Five of the best local indicators to consider are:
- Inventories of for-sale homes. A large inventory of unsold homes in any area suggests a weak housing market. Excessive supply and slow sales leads to price decreases. If you’re told that your area has an inventory of 12 months, that means it would take one year for all the homes currently on the market there to be sold. Don’t forget, new homes are being listed all the time, especially in the Spring. High inventory is great for buyers, not good for sellers as they have to lower prices to compete for the qualified buyers.
- Days on the market. In a fast-paced market, great homes in desirable locations sell quickly and that demand causes prices to rise. Homes that sit on the market for weeks or even months, however, cause pricing decline. Just a few years ago, houses that were listed in desirable areas actually created bidding wars. Now, houses sit for months forcing sellers again and again to drop their asking price.

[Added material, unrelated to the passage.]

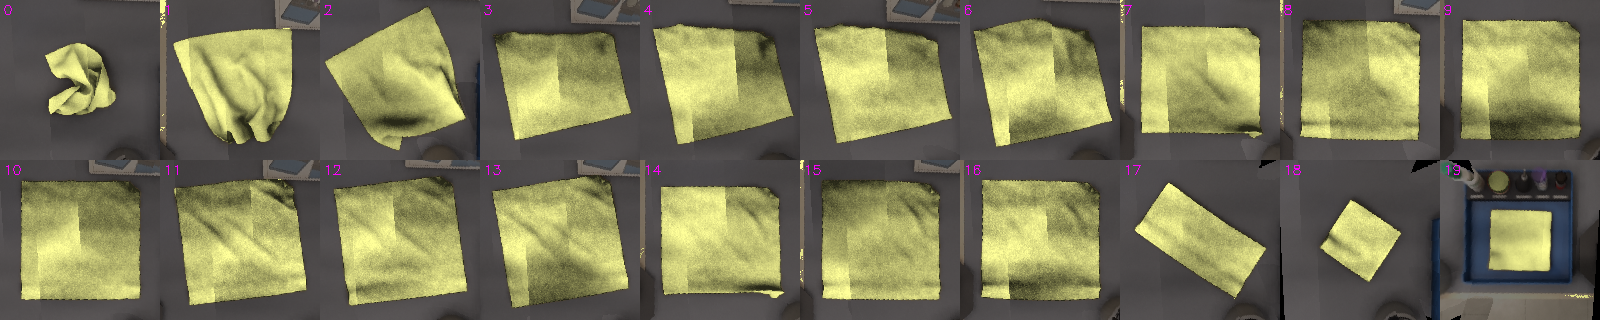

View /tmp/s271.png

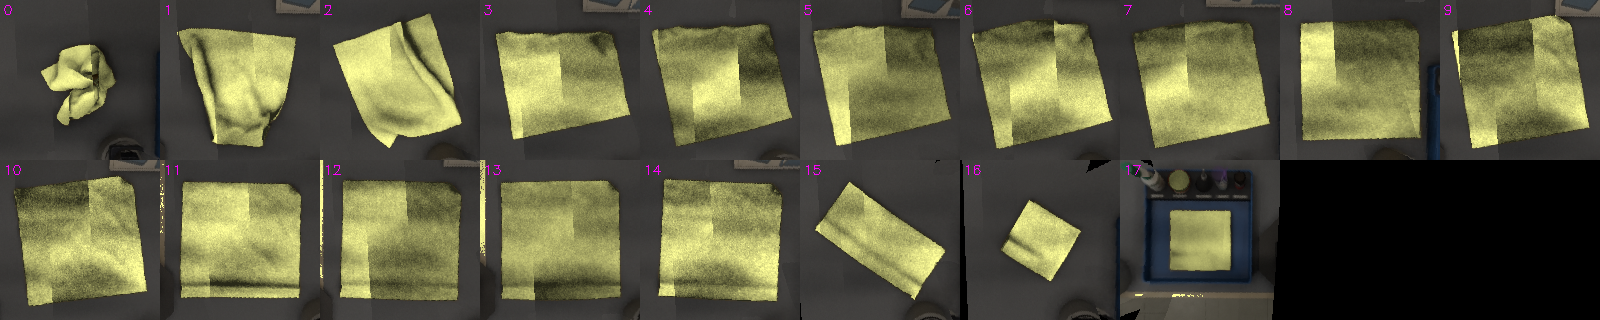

- Pending sales. An increase in pending sales, homes that are under contract but not yet closed, indicates that the pace of sales has quickened. Faster sales suggest a strengthening market which brings on higher prices.
- Builders’ concessions. Builders tend to offer price discounts, free upgrades, gifts and interest rate buy-downs to bring in buyers when the market is weak. A lack of concessions suggests builders have sold off their inventory. That reduces the number of available homes and contributes to market price stabilization.
- Apartment rents. Rising rents suggest an increase in tenants and a decrease in rental vacancies. Cheaper homes and lower interest rates combined with rent increases would lead more renters to buy a home rather than rent. In today’s market with many people losing homes to foreclosure and short sales, the number of tenants is increasing, vacancies are decreasing and rents are on the rise.
Our declining real estate market offers excellent opportunities to buy properties at great discounts. There is, however, the continued risk that prices may fall further. Should you buy now or wait to see if sellers are forced to lower prices even more in the future? Well, obviously there’s no crystal ball to predict but the above list gives some realistic signs to consider.
We now see a large inventory of homes, too many days on the market, not a lot of pending sales, and an increase in tenants. Are we at the bottom? We’re certainly near it. How long will it last? I don’t know how long it will last but indications are that it will be with us for quite a while. My guess is another 3 to 5 years. The first sign that the housing market is going to turn around will be an increase in the job market. How far away is that?
Pay attention to the signs, adjust accordingly, have all the facts you can before you buy or sell and let me know your experience.